Historic manufacturer Joerns Healthcare files for bankruptcy protection in US amid “substantial” debt
Joerns Healthcare LLC, the American arm of the global patient handling manufacturer, has filed for bankruptcy protection in the United States as it seeks approval of a restructuring plan to reduce its “substantial amount of debt.”
With operations in the United States, the UK, Canada and the Netherlands and a history spanning 130 years, the company is a major international player in the patient handling and long-term care sector with its well-known Oxford and Hoyer patient hoists.

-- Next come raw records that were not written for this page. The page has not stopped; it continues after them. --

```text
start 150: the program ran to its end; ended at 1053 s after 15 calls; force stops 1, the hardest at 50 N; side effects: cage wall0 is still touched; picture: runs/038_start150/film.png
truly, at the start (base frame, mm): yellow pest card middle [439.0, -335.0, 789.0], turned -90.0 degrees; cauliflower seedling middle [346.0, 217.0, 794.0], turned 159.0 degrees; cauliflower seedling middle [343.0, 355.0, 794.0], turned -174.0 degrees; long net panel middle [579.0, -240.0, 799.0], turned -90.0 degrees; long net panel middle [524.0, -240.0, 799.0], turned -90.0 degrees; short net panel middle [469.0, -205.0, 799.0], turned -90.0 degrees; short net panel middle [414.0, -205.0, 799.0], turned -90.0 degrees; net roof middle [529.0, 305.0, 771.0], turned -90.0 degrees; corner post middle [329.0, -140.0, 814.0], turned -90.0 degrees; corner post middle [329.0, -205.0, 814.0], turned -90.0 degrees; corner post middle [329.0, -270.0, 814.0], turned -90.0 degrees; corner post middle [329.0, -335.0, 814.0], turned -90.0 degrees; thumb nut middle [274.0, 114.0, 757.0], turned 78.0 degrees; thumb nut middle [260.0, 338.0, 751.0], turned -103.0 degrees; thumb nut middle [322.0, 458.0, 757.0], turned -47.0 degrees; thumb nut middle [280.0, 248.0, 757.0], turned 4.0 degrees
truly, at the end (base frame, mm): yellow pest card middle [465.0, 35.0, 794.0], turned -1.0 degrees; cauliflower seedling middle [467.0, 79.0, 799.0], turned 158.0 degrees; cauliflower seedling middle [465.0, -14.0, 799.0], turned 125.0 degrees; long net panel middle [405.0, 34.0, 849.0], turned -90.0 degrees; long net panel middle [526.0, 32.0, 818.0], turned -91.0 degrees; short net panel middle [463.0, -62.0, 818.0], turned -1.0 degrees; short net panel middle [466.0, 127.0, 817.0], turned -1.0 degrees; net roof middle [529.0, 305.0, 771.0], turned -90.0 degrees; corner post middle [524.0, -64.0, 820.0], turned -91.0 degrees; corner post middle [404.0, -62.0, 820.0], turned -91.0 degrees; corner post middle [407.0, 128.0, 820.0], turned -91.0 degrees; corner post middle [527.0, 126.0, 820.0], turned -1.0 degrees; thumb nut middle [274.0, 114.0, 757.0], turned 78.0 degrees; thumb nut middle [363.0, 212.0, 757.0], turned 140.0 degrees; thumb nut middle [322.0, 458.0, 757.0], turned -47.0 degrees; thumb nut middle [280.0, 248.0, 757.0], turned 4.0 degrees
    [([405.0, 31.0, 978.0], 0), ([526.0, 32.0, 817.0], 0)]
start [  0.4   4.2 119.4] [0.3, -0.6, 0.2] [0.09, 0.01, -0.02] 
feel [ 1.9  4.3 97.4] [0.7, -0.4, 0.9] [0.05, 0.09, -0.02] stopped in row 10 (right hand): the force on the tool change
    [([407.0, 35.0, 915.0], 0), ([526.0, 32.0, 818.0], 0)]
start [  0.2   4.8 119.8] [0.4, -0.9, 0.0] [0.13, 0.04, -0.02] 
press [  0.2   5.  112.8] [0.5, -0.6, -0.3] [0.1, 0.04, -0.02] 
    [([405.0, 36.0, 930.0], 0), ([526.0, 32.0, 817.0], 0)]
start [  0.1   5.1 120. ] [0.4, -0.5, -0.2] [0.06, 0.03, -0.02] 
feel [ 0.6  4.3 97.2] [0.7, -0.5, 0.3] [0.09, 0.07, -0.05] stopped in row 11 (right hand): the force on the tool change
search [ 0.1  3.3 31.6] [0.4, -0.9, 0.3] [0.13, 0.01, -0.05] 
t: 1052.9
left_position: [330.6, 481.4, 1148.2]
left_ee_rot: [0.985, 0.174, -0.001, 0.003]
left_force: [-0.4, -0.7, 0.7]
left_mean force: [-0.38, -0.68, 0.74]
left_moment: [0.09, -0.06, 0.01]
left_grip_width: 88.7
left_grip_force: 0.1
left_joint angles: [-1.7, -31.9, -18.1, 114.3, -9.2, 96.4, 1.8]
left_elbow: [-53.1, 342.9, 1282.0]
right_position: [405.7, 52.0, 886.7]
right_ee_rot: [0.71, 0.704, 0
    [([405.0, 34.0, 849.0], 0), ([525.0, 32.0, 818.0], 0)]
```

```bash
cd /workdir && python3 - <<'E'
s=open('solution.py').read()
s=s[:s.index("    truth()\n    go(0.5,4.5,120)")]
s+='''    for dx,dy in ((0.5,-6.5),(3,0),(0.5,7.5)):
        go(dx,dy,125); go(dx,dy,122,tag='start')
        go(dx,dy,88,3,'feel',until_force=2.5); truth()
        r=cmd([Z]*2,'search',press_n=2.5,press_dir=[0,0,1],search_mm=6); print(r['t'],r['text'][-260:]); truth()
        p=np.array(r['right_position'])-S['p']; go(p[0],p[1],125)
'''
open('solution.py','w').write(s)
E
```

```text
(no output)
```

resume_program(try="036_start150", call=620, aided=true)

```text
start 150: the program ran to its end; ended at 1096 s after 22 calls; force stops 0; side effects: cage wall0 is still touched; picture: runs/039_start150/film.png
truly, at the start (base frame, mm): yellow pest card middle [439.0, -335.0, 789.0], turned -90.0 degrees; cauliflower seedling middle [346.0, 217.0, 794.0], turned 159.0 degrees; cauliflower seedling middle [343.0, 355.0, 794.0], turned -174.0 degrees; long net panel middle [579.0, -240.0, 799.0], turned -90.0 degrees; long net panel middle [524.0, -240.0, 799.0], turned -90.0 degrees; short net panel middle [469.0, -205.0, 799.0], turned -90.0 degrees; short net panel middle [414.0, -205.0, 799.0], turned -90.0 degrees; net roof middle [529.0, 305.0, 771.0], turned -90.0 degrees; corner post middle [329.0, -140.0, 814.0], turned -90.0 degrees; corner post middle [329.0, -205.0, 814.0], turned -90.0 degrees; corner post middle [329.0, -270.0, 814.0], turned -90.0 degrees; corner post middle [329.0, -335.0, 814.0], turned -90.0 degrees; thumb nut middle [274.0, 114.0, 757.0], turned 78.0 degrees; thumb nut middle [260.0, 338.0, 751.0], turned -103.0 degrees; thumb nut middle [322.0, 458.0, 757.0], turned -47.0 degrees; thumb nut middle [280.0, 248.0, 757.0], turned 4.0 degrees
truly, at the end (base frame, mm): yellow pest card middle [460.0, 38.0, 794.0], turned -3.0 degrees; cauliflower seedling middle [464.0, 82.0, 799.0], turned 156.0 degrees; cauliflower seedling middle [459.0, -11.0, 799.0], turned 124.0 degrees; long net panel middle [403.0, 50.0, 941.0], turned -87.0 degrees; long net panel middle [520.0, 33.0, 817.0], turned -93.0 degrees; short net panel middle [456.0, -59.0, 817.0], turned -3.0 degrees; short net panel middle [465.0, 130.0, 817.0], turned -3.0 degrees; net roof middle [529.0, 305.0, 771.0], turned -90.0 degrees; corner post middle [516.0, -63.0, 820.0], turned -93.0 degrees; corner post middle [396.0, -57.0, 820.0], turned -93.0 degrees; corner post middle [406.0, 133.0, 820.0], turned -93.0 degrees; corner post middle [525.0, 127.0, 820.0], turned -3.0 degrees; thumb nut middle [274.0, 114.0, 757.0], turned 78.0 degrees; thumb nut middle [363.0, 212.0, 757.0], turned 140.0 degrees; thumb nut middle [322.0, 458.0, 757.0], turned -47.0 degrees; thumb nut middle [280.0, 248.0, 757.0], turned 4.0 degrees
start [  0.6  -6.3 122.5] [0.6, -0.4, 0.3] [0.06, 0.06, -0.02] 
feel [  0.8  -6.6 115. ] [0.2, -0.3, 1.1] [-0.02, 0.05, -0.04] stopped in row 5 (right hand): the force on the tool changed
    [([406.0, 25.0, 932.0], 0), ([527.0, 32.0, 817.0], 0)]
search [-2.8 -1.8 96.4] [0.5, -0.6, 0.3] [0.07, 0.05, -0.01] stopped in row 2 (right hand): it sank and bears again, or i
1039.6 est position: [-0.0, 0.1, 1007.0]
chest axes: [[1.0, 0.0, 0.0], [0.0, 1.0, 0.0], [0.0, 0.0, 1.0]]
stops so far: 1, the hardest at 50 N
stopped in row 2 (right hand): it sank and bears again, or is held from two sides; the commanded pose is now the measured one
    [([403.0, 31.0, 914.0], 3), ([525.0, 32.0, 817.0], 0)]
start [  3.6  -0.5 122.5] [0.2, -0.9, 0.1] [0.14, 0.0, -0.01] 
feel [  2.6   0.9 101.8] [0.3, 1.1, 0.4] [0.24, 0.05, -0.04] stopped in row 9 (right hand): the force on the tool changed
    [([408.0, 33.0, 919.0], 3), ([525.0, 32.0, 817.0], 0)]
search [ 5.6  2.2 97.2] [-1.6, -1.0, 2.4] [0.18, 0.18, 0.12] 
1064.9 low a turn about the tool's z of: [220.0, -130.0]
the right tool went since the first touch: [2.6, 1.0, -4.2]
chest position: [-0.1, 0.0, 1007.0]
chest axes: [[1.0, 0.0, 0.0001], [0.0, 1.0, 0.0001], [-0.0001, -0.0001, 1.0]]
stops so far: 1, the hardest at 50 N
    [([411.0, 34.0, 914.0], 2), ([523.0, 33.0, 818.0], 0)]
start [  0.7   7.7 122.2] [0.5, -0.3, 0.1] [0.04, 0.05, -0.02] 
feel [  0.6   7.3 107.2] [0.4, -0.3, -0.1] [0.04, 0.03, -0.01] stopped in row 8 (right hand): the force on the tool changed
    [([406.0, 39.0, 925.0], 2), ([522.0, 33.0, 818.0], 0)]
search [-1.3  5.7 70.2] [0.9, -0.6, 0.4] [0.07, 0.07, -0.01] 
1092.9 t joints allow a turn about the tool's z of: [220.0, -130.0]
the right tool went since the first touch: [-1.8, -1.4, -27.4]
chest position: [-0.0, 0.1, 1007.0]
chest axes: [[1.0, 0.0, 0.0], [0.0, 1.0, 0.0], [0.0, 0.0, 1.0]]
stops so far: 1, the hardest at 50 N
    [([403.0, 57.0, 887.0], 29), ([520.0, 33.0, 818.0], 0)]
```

Additionally, the manufacturer was also one of the founding affiliate companies that led to the inception of mobility giant Sunrise Medical in the 80s.
An extensive history in healthcare
Formed in 1889 by brothers Charles, Paul and Frederick Joerns in the US state of Wisconsin and specialising in furniture, Joerns is one of the longest-running brands in the healthcare market, having entered the field in April 1952 when it began producing manual hi-low & fixed height hospital beds, cabinets and chairs for hospitals and nursing homes.
As the company expanded its activity in the sector over the following decades, with healthcare eventually becoming its core business, Joerns changed its name to Joerns Healthcare in 1983. It was also in the same year that Joerns would become one of four companies to affiliate, forming a new holding company, Sunrise Medical.
The merger allowed the newly-formed organisation to float on the stock exchange and complete an initial public offering to generate capital for expansion.
Over the following years, Sunrise Medical rapidly expanded, both in the US and internationally, completing many acquisitions which would go on to shape the modern healthcare and mobility industry today.
Joerns Healthcare sets out on its own
In 2006, Joerns Healthcare – then known as Sunrise Medical Long-term Care Division – was spun out from Sunrise Medical, becoming an independent company once again, along with DynaVox (acquired by Tobii in 2014) and DeVilbiss Healthcare (acquired by Drive Medical in 2015).
Financial struggles across the pond
Now employing over 1,700 employees throughout North America and Europe and manufacturing, supplying and servicing more than 120,000 items to more than 40,000 patients a day, Joerns Healthcare LLC is hoping its reorganisation plan will reduce its substantial debt.
According to the Wall Street Journal, the company hopes to reduce its debts to $80 million from $400 million.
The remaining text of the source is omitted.